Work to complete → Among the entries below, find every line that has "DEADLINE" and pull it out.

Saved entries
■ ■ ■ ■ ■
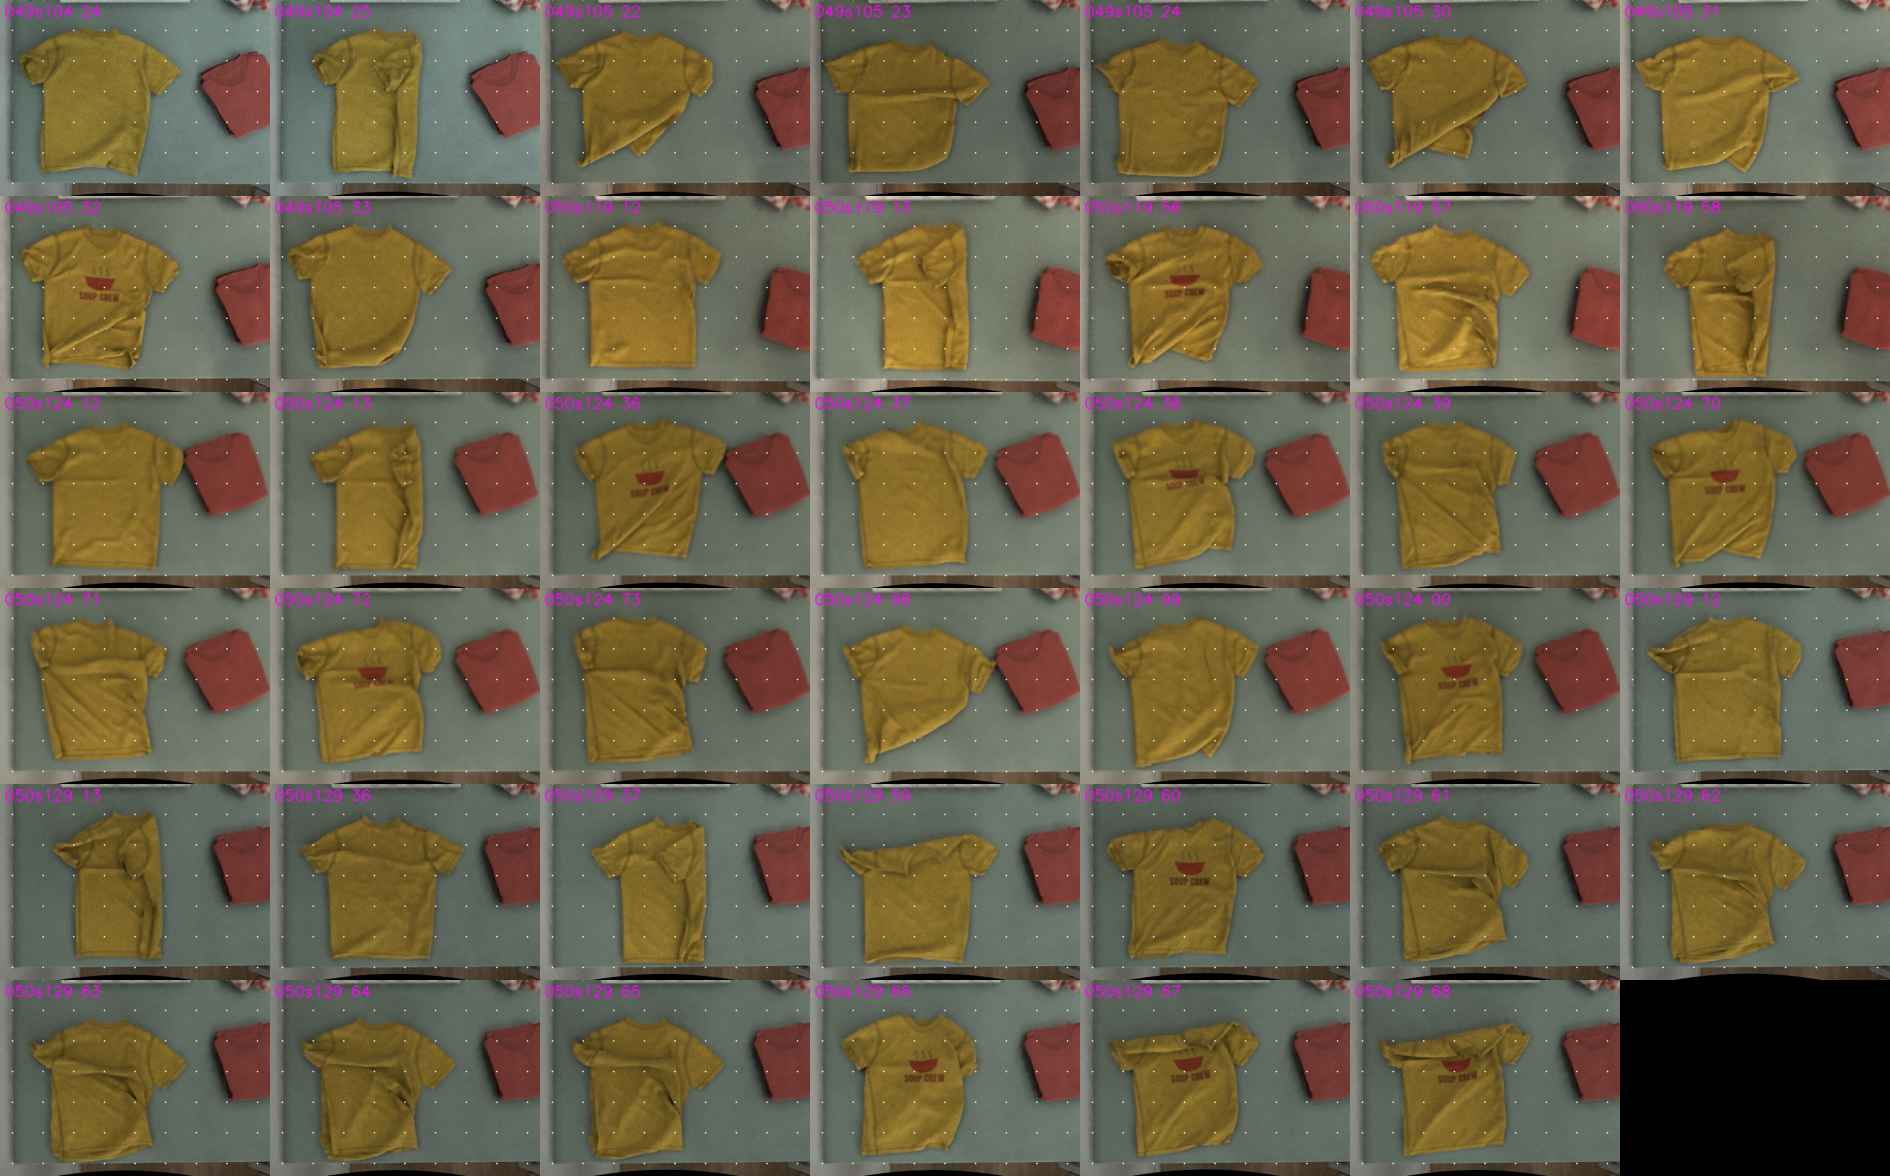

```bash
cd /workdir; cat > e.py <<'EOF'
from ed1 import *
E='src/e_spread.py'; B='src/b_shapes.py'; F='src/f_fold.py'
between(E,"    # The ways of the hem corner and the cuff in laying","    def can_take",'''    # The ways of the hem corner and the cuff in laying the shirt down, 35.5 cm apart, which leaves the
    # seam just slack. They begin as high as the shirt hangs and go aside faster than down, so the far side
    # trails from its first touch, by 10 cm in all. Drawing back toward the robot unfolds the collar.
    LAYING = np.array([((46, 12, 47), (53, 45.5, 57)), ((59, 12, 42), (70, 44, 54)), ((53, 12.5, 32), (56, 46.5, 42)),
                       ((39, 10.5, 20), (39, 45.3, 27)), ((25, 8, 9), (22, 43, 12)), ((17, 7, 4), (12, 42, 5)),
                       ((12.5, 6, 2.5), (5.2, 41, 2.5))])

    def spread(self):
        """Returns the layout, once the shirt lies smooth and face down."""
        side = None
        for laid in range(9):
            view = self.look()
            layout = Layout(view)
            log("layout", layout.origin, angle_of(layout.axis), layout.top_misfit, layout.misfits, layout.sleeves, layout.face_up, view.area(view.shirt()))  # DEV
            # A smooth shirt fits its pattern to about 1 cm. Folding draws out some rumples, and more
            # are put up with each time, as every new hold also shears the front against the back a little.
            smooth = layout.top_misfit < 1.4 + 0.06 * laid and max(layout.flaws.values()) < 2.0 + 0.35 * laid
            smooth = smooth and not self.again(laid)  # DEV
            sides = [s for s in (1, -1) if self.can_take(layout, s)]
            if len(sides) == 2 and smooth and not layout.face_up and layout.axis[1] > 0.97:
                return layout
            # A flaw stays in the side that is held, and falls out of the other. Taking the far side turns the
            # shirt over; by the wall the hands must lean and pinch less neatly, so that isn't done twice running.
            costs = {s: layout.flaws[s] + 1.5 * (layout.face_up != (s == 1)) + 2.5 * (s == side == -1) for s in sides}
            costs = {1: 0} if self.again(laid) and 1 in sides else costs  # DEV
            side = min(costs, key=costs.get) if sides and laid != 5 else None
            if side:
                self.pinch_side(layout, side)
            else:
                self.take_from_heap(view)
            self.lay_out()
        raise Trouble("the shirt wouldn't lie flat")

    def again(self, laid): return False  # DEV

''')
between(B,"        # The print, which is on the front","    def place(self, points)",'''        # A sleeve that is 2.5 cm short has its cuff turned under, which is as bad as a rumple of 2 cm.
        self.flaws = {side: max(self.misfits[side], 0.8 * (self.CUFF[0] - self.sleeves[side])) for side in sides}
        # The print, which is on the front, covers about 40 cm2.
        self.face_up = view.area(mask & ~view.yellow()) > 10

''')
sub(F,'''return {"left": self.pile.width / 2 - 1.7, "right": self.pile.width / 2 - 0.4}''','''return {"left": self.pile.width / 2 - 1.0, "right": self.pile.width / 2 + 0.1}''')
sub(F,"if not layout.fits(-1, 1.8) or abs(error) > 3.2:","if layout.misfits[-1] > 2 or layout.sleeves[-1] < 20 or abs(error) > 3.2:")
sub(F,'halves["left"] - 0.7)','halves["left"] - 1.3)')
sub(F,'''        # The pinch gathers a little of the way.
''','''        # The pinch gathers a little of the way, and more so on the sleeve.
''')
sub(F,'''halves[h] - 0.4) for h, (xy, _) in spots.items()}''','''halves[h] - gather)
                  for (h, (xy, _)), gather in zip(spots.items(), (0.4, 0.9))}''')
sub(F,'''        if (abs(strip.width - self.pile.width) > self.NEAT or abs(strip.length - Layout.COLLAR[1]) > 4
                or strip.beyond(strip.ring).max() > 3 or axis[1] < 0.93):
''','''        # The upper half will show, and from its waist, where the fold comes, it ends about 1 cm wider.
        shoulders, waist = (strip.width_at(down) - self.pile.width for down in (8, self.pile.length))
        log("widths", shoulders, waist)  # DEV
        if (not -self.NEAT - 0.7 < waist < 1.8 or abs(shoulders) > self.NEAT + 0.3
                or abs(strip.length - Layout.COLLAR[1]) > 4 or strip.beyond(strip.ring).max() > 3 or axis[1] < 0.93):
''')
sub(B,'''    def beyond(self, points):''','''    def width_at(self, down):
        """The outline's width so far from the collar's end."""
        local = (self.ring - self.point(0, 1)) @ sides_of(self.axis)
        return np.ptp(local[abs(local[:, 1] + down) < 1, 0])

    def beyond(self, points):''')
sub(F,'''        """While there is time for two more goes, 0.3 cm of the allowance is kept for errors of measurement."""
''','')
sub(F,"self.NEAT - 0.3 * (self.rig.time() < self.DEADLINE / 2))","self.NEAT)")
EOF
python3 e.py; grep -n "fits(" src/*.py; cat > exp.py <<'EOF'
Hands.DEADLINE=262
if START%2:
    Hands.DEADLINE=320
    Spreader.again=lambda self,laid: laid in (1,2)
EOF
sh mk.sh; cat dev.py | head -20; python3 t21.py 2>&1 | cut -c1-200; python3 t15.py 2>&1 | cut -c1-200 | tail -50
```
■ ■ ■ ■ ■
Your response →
sub(F,"self.NEAT - 0.3 * (self.rig.time() < self.DEADLINE / 2))","self.NEAT)")
Hands.DEADLINE=262
    Hands.DEADLINE=320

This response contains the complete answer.